Sa deuxième candidature intervient dans le contexte de la crise de 1968, qui a provoqué un malaise très sérieux entre le président de la République et le chef du gouvernement, le premier accusant le second d’avoir « tout lâché » et d’avoir été « passif », si l’on en croit le témoignage d’Alain Peyrefitte. Lors de la séance parlementaire du 14 mai 1968, il est pourtant venu à l’Assemblée afin d’expliquer la position du Gouvernement face aux étudiants. Décidé à donner sa démission pour n’avoir pas été informé du voyage présidentiel à Baden, il est finalement resté à la tête d’un gouvernement remanié le 31 mai sous l’influence directe de l’Elysée. C’est donc par «fidélité au Cantal» que le Premier ministre, qui se sait en sursis, se représente devant ses électeurs. Chose rare, il joint à sa proclamation électorale un tableau récapitulatif de tous les avantages qu’il a pu obtenir pour sa circonscription lors de son précédent mandat, et ce grâce à sa présence à Matignon. Il énumère par ailleurs les mesures de son gouvernement qui ont favorisé les agriculteurs du Cantal. En outre, il justifie sa nouvelle candidature par le « devoir national », c'est-à-dire la nécessité de « barrer la route au communisme totalitaire et à l’anarchie » afin de « défendre la République. » Ce langage de peur sociale et de dramatisation, qui dénonce la « folie de quelques professionnels du désordre » et la « conjuration » contre le régime, est de nature à convaincre l’électorat conservateur des campagnes cantaloues.
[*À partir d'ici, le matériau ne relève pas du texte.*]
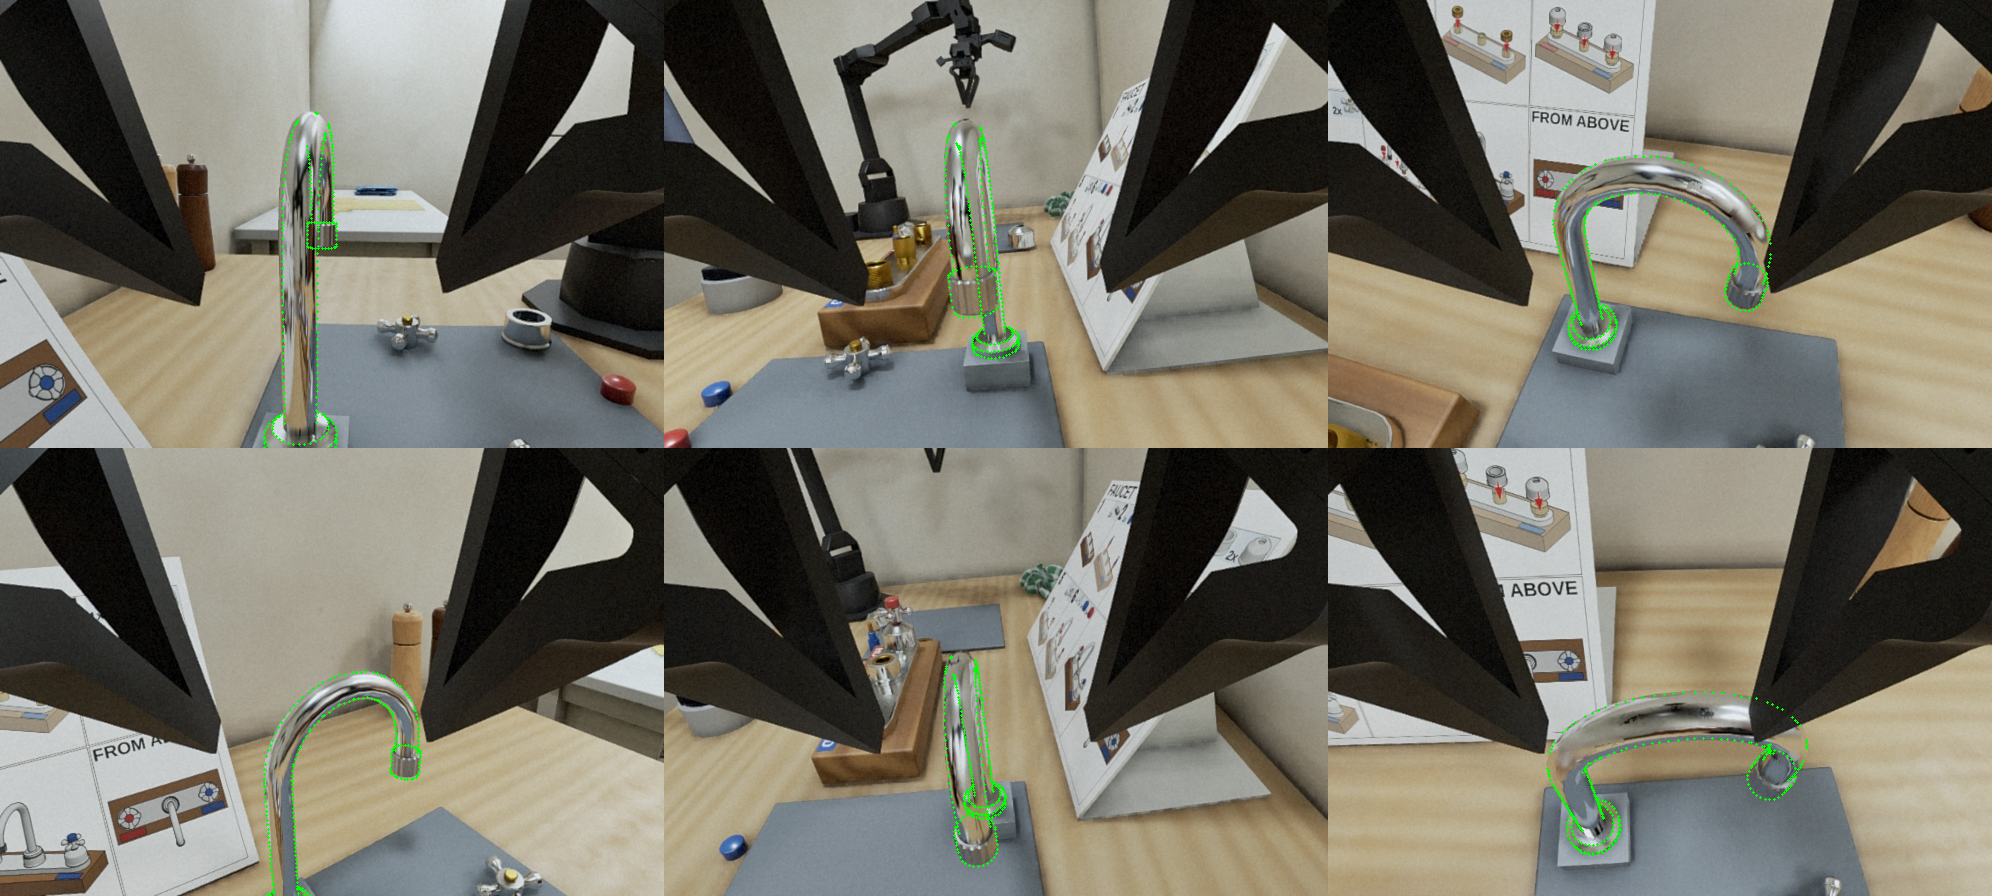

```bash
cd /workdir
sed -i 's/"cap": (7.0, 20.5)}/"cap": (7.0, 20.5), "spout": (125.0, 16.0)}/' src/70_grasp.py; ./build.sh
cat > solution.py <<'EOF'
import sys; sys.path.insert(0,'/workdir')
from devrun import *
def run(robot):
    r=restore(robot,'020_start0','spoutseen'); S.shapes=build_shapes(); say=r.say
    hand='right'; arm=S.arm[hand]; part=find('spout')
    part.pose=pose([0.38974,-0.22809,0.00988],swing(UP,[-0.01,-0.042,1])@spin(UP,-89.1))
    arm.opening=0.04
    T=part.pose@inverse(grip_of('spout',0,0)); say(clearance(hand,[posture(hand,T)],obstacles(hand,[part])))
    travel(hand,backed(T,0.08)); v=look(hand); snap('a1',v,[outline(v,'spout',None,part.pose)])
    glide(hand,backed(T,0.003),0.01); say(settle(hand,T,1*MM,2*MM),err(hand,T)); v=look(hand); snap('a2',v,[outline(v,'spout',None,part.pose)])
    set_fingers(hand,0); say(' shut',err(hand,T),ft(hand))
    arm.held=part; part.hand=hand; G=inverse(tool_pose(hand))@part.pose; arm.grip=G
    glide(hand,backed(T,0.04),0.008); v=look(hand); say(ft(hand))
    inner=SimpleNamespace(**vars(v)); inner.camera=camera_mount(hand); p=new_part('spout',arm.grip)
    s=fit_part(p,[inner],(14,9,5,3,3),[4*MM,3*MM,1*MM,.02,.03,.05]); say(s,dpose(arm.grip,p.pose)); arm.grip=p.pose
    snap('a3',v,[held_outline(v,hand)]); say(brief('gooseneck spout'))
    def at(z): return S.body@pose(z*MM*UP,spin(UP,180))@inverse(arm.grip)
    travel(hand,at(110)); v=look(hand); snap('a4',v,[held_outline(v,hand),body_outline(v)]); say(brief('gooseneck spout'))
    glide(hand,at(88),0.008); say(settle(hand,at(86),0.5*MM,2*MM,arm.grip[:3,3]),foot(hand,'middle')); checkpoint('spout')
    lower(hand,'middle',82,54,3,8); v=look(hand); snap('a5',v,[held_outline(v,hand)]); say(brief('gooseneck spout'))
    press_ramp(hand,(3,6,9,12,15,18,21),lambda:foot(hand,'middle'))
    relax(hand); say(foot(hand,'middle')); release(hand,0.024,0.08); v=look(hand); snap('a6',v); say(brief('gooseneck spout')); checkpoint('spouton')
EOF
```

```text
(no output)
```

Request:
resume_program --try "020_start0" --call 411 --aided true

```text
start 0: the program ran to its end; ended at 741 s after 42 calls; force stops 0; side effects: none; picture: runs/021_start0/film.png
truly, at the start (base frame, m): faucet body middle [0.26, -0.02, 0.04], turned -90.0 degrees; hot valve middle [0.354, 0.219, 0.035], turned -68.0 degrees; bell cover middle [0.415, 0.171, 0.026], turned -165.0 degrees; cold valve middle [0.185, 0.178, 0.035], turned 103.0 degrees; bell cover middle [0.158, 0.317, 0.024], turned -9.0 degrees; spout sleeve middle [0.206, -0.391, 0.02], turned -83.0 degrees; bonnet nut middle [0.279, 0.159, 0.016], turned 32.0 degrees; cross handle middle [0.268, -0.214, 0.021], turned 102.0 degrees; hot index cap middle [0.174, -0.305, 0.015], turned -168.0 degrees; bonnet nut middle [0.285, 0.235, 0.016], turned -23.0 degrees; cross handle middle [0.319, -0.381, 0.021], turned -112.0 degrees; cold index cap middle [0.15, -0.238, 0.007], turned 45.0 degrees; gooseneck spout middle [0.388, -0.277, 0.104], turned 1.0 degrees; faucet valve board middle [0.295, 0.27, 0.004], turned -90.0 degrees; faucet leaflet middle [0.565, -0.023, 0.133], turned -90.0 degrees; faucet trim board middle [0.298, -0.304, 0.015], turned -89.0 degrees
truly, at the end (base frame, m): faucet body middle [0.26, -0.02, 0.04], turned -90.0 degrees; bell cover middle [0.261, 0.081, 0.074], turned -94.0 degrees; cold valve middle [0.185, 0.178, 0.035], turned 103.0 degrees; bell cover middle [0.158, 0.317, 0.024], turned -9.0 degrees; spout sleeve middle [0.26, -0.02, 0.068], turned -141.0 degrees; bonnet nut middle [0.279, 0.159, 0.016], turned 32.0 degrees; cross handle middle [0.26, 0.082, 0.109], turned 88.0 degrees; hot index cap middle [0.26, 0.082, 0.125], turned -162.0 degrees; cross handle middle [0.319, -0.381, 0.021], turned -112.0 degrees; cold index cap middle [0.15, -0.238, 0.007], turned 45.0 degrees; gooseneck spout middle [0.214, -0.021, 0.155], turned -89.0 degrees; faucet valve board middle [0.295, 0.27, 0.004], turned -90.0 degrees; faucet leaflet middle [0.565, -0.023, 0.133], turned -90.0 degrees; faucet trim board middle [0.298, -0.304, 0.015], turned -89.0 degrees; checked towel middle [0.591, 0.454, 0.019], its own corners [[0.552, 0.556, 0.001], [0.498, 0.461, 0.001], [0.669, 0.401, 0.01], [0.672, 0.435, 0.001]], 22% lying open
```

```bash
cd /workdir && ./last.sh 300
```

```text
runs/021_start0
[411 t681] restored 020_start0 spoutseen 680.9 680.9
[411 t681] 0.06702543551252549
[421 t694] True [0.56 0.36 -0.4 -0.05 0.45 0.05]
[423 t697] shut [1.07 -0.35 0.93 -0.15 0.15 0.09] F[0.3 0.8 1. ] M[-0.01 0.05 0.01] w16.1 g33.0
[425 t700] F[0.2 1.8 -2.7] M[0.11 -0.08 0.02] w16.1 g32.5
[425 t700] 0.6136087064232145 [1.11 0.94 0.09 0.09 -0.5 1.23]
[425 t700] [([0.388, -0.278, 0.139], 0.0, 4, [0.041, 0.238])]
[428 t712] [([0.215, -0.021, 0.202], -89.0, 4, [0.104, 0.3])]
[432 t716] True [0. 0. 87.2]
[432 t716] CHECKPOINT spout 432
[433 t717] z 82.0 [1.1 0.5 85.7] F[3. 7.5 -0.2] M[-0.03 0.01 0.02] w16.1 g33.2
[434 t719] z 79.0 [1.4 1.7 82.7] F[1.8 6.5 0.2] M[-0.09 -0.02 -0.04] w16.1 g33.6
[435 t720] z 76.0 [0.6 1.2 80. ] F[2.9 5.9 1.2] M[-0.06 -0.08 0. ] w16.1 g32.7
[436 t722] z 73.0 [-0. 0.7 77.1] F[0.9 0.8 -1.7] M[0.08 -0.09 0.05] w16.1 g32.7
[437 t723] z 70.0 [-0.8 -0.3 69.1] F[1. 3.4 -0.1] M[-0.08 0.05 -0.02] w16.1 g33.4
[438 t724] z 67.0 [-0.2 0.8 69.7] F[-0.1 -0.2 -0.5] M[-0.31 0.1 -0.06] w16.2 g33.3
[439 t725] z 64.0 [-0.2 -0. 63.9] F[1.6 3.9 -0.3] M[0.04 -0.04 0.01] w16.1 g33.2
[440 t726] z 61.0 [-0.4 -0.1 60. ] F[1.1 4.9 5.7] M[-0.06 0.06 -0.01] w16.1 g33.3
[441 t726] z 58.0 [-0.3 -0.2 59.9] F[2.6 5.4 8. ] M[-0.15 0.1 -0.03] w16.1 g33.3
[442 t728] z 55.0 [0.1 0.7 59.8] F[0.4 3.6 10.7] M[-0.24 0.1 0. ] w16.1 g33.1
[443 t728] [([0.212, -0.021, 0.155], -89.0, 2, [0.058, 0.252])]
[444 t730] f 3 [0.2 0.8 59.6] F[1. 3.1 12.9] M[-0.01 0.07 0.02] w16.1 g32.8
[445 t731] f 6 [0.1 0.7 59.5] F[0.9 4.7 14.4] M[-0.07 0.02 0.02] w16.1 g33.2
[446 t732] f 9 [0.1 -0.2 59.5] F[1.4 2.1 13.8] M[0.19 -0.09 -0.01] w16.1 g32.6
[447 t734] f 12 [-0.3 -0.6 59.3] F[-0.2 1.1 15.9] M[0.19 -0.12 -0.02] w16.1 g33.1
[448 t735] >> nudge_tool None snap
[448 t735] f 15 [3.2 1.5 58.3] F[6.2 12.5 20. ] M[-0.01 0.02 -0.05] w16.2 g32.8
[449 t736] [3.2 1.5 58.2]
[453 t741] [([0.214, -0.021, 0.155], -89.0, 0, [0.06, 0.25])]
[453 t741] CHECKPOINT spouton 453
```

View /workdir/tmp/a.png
Il est réélu encore une fois dès le premier tour, avec 30 129 voix (sur 37 616 exprimés), soit presque 5 000 voix de plus qu’un an plus tôt, contre le communiste Louis Taurant, son seul adversaire, qui ne recueille que 7 487 suffrages, bien moins que le total des gauches en 1967. Inscrit au groupe de l’Union des démocrates pour la République (11 juillet 1968), dont il deviendra bientôt le président d’honneur, nommé à la Commission des affaires étrangères (13 juillet 1968), il n’interviendra jamais à la tribune, se tenant en réserve de la République. Dès la rentrée, il installe boulevard Latour-Maubourg, à Paris, une petite équipe chargée de lui construire un destin présidentiel. Ebranlé à l’automne par l’affaire Markovic, il annonce en janvier 1969, depuis Rome, qu’il serait éventuellement candidat à la succession du général de Gaulle. Elu président de la République avec 58,21 % des suffrages exprimés, il adresse le traditionnel message présidentiel à l’Assemblée, qu’il quitte officiellement le jour-même, 25 juin 1969. Son suppléant, le docteur Pierre Raynal, maire de Chaudes-Aigues, accomplira la fin de son mandat.
On sait dans quelles circonstances tragiques s’achèvent la carrière et la vie de Georges Pompidou, victime de la maladie de Waldenström, décédé le 2 avril 1974 dans son appartement de l'île Saint-Louis. Parlementaire par devoir et par nécessité, il n’aura jamais exercé pleinement sa fonction de député, lui qui était pourtant un orateur et un « debater » de grand talent.